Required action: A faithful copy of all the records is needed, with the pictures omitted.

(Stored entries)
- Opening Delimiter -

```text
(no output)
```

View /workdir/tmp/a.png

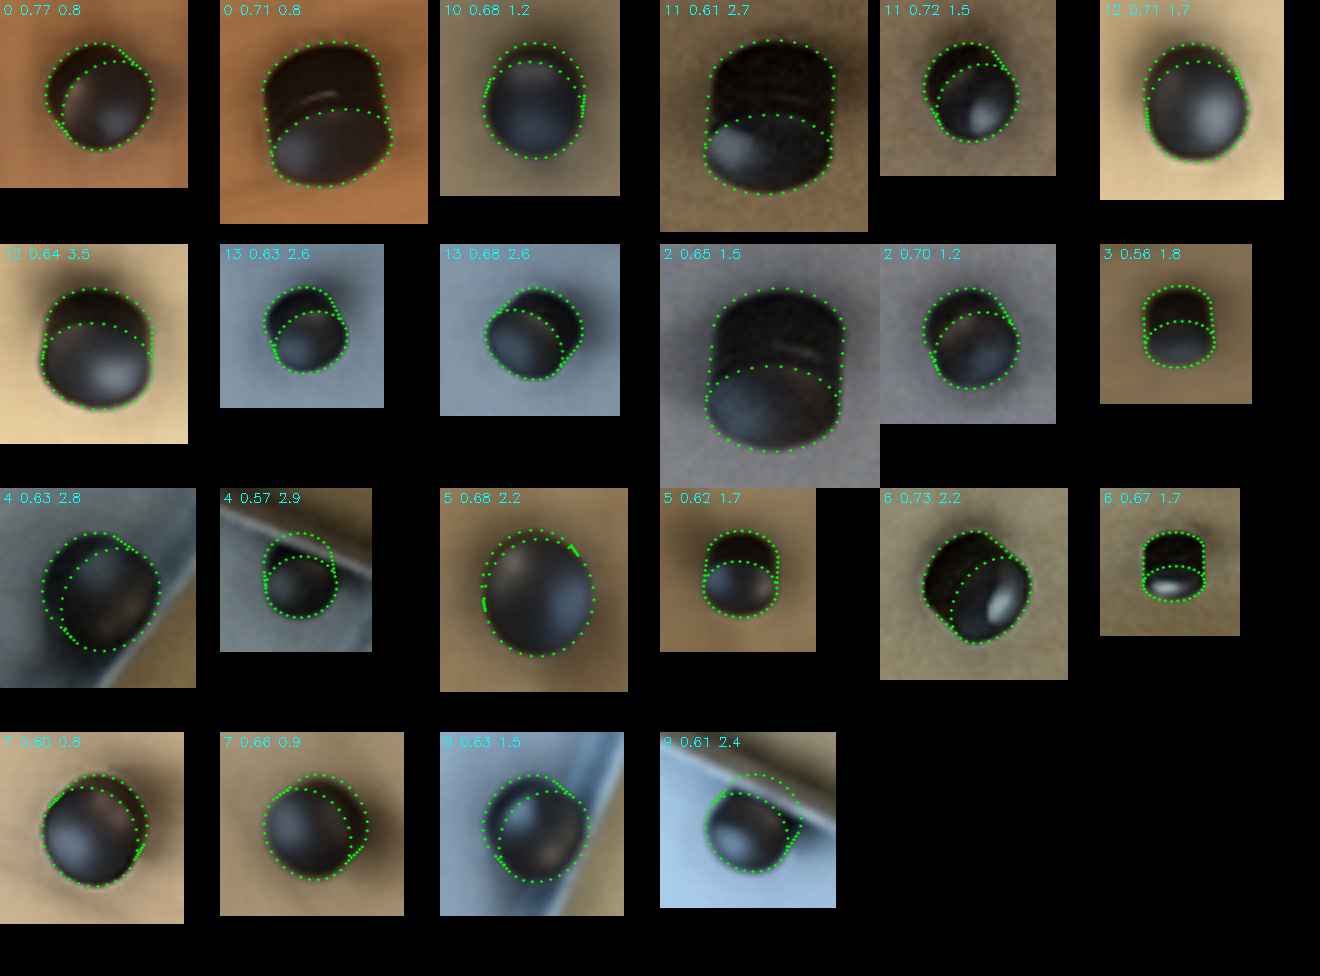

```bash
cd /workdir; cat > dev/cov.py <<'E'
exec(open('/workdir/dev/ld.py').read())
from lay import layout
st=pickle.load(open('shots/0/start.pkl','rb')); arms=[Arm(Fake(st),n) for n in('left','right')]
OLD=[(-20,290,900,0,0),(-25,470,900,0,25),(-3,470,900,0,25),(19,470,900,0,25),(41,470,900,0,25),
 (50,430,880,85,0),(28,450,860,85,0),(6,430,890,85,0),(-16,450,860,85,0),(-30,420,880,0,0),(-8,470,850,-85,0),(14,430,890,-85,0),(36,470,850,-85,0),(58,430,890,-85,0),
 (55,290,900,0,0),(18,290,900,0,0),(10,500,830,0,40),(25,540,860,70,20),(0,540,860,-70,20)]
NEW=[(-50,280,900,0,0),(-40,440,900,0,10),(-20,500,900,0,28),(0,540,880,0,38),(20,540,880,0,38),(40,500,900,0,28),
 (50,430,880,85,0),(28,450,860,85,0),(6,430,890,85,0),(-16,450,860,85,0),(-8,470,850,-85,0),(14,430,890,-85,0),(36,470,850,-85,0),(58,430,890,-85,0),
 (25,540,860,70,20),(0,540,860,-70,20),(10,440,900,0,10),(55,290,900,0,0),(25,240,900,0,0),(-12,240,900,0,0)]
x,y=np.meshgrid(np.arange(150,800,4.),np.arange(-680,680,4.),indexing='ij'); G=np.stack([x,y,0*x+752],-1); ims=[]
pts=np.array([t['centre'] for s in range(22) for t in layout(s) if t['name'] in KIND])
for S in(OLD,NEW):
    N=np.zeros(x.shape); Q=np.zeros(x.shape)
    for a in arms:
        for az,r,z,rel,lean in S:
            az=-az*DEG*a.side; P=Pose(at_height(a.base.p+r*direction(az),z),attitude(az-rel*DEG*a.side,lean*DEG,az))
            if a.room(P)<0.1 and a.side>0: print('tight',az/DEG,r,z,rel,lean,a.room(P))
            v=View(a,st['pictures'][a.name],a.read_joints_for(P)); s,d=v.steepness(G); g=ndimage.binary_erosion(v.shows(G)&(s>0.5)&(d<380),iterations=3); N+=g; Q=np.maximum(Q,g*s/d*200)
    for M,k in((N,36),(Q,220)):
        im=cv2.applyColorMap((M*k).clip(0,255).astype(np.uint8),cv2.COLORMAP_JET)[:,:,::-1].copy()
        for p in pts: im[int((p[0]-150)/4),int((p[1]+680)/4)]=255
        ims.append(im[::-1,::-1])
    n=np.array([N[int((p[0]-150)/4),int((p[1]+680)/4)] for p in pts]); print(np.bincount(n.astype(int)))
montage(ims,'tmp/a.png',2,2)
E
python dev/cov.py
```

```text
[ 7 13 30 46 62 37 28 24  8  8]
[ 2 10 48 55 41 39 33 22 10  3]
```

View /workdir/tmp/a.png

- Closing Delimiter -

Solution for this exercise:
```text
(no output)
```

View /workdir/tmp/a.png


```bash
cd /workdir; cat > dev/cov.py <<'E'
exec(open('/workdir/dev/ld.py').read())
from lay import layout
st=pickle.load(open('shots/0/start.pkl','rb')); arms=[Arm(Fake(st),n) for n in('left','right')]
OLD=[(-20,290,900,0,0),(-25,470,900,0,25),(-3,470,900,0,25),(19,470,900,0,25),(41,470,900,0,25),
 (50,430,880,85,0),(28,450,860,85,0),(6,430,890,85,0),(-16,450,860,85,0),(-30,420,880,0,0),(-8,470,850,-85,0),(14,430,890,-85,0),(36,470,850,-85,0),(58,430,890,-85,0),
 (55,290,900,0,0),(18,290,900,0,0),(10,500,830,0,40),(25,540,860,70,20),(0,540,860,-70,20)]
NEW=[(-50,280,900,0,0),(-40,440,900,0,10),(-20,500,900,0,28),(0,540,880,0,38),(20,540,880,0,38),(40,500,900,0,28),
 (50,430,880,85,0),(28,450,860,85,0),(6,430,890,85,0),(-16,450,860,85,0),(-8,470,850,-85,0),(14,430,890,-85,0),(36,470,850,-85,0),(58,430,890,-85,0),
 (25,540,860,70,20),(0,540,860,-70,20),(10,440,900,0,10),(55,290,900,0,0),(25,240,900,0,0),(-12,240,900,0,0)]
x,y=np.meshgrid(np.arange(150,800,4.),np.arange(-680,680,4.),indexing='ij'); G=np.stack([x,y,0*x+752],-1); ims=[]
pts=np.array([t['centre'] for s in range(22) for t in layout(s) if t['name'] in KIND])
for S in(OLD,NEW):
    N=np.zeros(x.shape); Q=np.zeros(x.shape)
    for a in arms:
        for az,r,z,rel,lean in S:
            az=-az*DEG*a.side; P=Pose(at_height(a.base.p+r*direction(az),z),attitude(az-rel*DEG*a.side,lean*DEG,az))
            if a.room(P)<0.1 and a.side>0: print('tight',az/DEG,r,z,rel,lean,a.room(P))
            v=View(a,st['pictures'][a.name],a.read_joints_for(P)); s,d=v.steepness(G); g=ndimage.binary_erosion(v.shows(G)&(s>0.5)&(d<380),iterations=3); N+=g; Q=np.maximum(Q,g*s/d*200)
    for M,k in((N,36),(Q,220)):
        im=cv2.applyColorMap((M*k).clip(0,255).astype(np.uint8),cv2.COLORMAP_JET)[:,:,::-1].copy()
        for p in pts: im[int((p[0]-150)/4),int((p[1]+680)/4)]=255
        ims.append(im[::-1,::-1])
    n=np.array([N[int((p[0]-150)/4),int((p[1]+680)/4)] for p in pts]); print(np.bincount(n.astype(int)))
montage(ims,'tmp/a.png',2,2)
E
python dev/cov.py
```

```text
[ 7 13 30 46 62 37 28 24  8  8]
[ 2 10 48 55 41 39 33 22 10  3]
```

View /workdir/tmp/a.png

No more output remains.